L’aggettivo scafazzatu è entrato nell’italiano regionale e alcune pasticcerie offrono adesso il cannolo scafazzato o la scafazzata di ricotta “un dolce a base di crema di ricotta versata sulle scorze di cannolo spezzetate”. Una scafazzata a Palermo è una “brutta figura” e nel linguaggio giovanile “una ragazza brutta”. Gli scafazzati, infine, nel gergo della mafia, sono gli ultimi, i diseredati, quelli che la vita ha schiacciato, ha scafazzato, si direbbe.
Uso letterario, da Camilleri a Pif
Tra dialetto e italiano regionale il nostro verbo può vantare diversi usi letterari.
Cominciamo con Silvana Grasso, che in un testo (Pazza è la luna) usa la variante agrigentina (camilleriana) e in un altro (Il bastardo di Mautana) quella della Sicilia orientale: «si levano i pidocchi dai capelli e li scrafazzano con l’unghia»; «[…] rispose Agatina, scafazzàta anche da quell’emozione».
Fra le tante testimonianze, in Andrea Camilleri si citano: «[…] posò una mano sul matarazzo, ma in realtà scrafazzando la faccia di suo figlio Pasqualino che si lamentò nel sonno» (Il birraio di Preston).
«C’erano pommidori, arance, limuni, racina, cicoria, patate scalora, milinciane, ’nzumma tutto addivintò uno scrafazza scrafazza» (La caccia al tesoro).

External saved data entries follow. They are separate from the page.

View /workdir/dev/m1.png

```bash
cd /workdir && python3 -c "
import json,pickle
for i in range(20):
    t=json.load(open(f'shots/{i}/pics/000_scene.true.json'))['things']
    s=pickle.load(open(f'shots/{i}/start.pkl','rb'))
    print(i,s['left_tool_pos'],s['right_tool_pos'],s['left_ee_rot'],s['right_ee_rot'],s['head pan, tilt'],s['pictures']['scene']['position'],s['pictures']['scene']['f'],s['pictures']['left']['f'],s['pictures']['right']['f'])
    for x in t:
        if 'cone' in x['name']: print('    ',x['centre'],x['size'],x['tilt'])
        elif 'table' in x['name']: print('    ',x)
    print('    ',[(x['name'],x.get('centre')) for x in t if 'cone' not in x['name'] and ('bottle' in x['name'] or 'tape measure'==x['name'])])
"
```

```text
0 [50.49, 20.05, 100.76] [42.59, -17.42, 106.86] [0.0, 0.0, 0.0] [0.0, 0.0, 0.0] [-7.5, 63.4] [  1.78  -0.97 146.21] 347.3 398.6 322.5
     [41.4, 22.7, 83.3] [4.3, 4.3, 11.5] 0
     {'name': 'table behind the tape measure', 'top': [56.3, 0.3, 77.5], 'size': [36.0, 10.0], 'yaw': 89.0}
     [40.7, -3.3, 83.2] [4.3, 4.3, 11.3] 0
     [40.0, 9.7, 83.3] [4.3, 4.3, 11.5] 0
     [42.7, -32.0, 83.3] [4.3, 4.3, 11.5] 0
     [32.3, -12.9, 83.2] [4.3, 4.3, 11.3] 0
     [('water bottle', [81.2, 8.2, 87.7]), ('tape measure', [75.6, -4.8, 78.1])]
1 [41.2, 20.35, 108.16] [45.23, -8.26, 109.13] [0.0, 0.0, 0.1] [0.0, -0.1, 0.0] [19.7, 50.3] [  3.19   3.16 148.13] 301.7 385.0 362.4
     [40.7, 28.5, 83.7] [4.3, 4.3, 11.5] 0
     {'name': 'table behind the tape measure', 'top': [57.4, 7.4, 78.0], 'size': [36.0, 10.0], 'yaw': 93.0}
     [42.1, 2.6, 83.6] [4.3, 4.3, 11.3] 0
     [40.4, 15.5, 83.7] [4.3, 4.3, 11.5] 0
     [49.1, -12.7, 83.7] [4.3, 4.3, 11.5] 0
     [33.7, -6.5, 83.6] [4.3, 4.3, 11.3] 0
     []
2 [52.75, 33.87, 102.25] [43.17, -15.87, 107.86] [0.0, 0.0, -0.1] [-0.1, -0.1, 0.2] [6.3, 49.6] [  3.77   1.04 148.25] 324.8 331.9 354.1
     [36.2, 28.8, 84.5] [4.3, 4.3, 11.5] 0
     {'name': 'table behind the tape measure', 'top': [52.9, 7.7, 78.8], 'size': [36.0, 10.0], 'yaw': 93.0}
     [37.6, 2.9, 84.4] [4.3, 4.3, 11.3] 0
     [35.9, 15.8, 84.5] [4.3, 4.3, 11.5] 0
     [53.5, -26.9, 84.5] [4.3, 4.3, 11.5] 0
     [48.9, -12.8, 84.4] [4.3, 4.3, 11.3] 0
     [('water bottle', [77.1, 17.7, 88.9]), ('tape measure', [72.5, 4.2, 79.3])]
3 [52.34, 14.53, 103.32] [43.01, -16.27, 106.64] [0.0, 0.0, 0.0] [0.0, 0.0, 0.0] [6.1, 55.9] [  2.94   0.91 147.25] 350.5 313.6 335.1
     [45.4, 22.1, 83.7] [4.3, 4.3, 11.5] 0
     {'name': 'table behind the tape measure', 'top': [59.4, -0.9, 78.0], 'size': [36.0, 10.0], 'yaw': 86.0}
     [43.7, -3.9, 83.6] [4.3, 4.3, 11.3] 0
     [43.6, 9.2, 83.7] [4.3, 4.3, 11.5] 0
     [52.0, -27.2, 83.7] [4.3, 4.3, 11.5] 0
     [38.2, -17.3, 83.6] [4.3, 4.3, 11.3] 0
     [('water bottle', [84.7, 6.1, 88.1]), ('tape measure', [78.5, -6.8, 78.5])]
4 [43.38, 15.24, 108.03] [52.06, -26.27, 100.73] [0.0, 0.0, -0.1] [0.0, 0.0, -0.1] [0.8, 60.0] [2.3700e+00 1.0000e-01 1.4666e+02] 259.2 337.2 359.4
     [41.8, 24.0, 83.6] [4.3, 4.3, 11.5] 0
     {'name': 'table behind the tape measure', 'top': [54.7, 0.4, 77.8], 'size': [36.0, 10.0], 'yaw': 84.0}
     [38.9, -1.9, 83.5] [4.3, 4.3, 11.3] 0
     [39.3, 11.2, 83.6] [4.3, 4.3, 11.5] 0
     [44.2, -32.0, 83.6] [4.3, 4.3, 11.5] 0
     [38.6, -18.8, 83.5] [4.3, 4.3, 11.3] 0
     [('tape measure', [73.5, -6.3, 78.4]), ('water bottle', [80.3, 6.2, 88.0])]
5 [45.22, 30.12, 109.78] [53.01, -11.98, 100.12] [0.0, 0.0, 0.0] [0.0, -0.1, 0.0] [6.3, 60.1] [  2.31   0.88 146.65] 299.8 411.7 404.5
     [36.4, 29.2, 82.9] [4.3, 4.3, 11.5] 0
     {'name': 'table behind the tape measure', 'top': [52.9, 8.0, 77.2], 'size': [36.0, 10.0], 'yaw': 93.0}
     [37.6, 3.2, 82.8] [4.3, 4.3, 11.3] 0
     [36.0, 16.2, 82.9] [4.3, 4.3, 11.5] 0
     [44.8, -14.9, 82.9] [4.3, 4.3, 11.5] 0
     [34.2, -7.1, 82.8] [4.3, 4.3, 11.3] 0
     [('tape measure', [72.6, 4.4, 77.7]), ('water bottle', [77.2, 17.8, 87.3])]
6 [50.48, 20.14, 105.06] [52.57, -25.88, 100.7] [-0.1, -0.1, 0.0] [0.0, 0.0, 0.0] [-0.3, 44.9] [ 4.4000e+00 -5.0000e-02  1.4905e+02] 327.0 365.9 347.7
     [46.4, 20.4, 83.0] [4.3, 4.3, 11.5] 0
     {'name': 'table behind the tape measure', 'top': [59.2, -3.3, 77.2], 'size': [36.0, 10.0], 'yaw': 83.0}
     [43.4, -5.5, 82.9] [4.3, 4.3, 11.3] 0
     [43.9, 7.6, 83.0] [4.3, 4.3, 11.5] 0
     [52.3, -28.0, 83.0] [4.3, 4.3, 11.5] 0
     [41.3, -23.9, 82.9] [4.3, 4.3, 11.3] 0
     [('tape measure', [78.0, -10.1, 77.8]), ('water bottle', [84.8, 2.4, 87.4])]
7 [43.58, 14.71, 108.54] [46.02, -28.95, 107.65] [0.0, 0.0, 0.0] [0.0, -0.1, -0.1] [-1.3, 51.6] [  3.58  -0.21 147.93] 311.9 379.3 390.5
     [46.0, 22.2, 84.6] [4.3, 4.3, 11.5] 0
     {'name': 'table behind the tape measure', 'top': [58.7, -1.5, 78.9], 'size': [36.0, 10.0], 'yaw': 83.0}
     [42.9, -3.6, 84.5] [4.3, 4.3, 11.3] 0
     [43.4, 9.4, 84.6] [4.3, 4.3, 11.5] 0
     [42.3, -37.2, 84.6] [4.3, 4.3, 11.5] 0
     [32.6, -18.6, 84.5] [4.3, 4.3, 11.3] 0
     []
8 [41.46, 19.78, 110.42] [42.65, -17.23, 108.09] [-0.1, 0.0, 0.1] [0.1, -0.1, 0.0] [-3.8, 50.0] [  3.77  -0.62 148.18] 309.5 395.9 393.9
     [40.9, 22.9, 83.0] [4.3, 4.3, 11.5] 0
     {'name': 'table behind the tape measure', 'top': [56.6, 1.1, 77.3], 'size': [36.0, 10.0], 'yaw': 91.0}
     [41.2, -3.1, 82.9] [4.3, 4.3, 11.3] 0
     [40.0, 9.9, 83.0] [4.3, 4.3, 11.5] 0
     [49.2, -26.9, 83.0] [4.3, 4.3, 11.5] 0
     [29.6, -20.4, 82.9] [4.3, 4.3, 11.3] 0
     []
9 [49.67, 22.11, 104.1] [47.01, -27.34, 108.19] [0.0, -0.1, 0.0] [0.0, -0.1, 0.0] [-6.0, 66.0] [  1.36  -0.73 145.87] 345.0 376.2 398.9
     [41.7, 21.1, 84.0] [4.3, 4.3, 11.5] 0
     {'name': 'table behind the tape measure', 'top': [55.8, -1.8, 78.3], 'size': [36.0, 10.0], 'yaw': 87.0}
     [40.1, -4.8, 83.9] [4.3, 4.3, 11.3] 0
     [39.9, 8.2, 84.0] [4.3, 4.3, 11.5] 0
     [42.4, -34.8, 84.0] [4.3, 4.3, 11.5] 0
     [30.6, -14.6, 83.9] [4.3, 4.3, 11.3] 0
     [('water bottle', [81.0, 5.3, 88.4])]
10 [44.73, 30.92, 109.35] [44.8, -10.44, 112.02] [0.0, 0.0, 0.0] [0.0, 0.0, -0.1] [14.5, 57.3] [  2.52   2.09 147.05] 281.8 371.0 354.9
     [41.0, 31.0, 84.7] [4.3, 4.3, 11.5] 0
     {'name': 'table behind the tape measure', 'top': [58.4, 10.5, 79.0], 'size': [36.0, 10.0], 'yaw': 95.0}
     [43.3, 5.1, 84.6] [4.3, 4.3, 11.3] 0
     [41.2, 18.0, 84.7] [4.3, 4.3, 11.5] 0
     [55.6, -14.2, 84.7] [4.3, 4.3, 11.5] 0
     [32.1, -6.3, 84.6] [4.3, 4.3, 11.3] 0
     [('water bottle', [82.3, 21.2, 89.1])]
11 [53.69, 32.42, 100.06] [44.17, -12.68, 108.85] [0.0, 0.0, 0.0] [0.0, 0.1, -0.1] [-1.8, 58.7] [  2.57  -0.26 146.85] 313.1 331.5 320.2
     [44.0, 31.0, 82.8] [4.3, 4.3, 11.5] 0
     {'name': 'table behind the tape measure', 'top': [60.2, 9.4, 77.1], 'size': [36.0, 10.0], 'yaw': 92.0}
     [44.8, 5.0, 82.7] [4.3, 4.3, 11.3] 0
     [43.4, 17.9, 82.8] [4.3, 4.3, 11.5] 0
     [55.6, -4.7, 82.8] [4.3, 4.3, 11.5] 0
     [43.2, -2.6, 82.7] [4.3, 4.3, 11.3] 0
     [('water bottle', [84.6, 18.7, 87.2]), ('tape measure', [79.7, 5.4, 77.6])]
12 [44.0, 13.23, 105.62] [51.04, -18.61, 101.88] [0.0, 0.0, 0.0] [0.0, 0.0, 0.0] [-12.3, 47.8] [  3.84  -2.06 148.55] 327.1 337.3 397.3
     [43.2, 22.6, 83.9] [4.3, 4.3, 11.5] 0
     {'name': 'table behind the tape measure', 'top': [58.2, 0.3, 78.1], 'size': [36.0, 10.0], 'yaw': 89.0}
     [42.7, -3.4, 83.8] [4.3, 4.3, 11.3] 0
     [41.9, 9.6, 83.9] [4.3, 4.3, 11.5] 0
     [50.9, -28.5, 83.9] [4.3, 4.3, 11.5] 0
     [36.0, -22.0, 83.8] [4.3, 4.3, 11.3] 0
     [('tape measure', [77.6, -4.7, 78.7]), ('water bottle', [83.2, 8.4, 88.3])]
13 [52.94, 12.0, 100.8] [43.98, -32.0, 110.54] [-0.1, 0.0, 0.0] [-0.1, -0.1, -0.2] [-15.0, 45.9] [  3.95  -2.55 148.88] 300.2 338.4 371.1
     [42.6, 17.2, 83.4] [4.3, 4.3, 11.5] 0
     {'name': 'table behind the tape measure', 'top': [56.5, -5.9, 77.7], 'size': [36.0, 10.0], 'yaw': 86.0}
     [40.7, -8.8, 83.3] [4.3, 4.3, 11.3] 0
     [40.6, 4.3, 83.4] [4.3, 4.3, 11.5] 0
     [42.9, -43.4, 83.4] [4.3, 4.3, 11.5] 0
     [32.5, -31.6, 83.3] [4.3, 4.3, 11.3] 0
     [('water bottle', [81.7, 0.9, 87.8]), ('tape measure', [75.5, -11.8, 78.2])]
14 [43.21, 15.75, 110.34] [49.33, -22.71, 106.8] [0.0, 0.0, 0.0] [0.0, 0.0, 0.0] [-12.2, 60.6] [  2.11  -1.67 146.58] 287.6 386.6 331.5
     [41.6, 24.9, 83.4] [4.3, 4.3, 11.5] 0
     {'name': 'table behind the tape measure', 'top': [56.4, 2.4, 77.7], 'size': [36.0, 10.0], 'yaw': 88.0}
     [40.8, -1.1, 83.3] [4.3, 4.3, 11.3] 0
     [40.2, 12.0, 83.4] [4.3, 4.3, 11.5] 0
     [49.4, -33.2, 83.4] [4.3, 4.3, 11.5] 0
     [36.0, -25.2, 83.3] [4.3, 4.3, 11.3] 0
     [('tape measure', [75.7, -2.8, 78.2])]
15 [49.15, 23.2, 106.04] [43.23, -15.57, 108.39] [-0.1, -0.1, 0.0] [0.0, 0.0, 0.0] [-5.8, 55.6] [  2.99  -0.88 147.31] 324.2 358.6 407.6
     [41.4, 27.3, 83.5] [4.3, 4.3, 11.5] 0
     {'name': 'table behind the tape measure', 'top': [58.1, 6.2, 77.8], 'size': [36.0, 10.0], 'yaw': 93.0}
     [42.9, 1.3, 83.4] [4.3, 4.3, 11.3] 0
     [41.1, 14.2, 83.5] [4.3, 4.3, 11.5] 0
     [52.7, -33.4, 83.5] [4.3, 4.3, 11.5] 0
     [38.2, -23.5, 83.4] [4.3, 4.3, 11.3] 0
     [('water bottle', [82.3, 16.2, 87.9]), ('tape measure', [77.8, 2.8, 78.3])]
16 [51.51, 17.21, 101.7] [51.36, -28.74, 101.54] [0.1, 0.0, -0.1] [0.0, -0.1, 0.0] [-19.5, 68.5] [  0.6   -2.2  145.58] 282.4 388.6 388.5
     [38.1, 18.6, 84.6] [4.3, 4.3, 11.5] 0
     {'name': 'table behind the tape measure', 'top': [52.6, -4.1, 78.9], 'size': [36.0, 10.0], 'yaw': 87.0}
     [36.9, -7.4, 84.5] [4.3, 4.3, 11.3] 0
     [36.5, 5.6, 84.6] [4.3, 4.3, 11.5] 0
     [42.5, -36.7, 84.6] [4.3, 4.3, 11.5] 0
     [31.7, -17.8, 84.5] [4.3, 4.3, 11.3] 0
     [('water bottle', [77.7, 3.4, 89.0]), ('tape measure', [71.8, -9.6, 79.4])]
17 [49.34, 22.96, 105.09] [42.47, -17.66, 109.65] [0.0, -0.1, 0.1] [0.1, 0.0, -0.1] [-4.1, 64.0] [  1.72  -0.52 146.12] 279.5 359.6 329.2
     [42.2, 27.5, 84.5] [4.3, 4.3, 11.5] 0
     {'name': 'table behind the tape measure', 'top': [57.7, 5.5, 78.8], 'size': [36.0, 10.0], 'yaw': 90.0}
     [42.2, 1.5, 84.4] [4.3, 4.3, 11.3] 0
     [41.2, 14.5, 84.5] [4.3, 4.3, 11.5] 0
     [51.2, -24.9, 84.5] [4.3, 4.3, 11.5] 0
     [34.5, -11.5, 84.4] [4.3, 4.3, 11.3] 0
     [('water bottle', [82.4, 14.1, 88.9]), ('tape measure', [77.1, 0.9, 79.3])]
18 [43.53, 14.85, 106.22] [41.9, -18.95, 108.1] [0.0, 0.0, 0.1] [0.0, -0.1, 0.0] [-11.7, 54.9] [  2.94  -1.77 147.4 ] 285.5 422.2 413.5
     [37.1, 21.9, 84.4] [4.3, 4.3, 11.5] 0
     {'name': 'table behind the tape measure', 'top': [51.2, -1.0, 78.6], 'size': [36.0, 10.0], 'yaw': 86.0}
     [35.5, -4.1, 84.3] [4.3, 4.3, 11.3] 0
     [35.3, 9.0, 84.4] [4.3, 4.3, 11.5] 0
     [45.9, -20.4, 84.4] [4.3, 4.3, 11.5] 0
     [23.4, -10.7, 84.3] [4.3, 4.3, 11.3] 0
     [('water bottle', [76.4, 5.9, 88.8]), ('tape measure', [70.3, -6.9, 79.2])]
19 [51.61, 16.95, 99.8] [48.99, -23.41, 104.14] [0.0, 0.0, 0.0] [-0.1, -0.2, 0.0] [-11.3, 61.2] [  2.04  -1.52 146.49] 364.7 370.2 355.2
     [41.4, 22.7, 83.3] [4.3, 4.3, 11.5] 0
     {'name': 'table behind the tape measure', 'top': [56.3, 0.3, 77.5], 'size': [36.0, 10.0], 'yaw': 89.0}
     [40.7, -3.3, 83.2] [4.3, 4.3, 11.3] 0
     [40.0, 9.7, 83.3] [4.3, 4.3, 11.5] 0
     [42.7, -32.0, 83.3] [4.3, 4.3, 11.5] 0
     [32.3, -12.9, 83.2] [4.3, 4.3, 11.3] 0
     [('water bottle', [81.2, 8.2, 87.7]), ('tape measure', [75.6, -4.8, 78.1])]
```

Troviamo inoltre Silvana La Spina: «Bella lana sei, Anselmo lu scannavoi, che te ne vai scafazzannu li passanti» (L’amante del paradiso).
Santo Piazzese: «Morì scafazzato sotto un’impastatrice, mentre la scarricavano dal 642» (Il soffio della valanga).
Giuseppina Torregrossa: «Finirò scrafazzata come quei gusci che mi scricchiolavano sotto ai piedi a Santa Rosalia, pensò sconsolata» (Panza e prisenza).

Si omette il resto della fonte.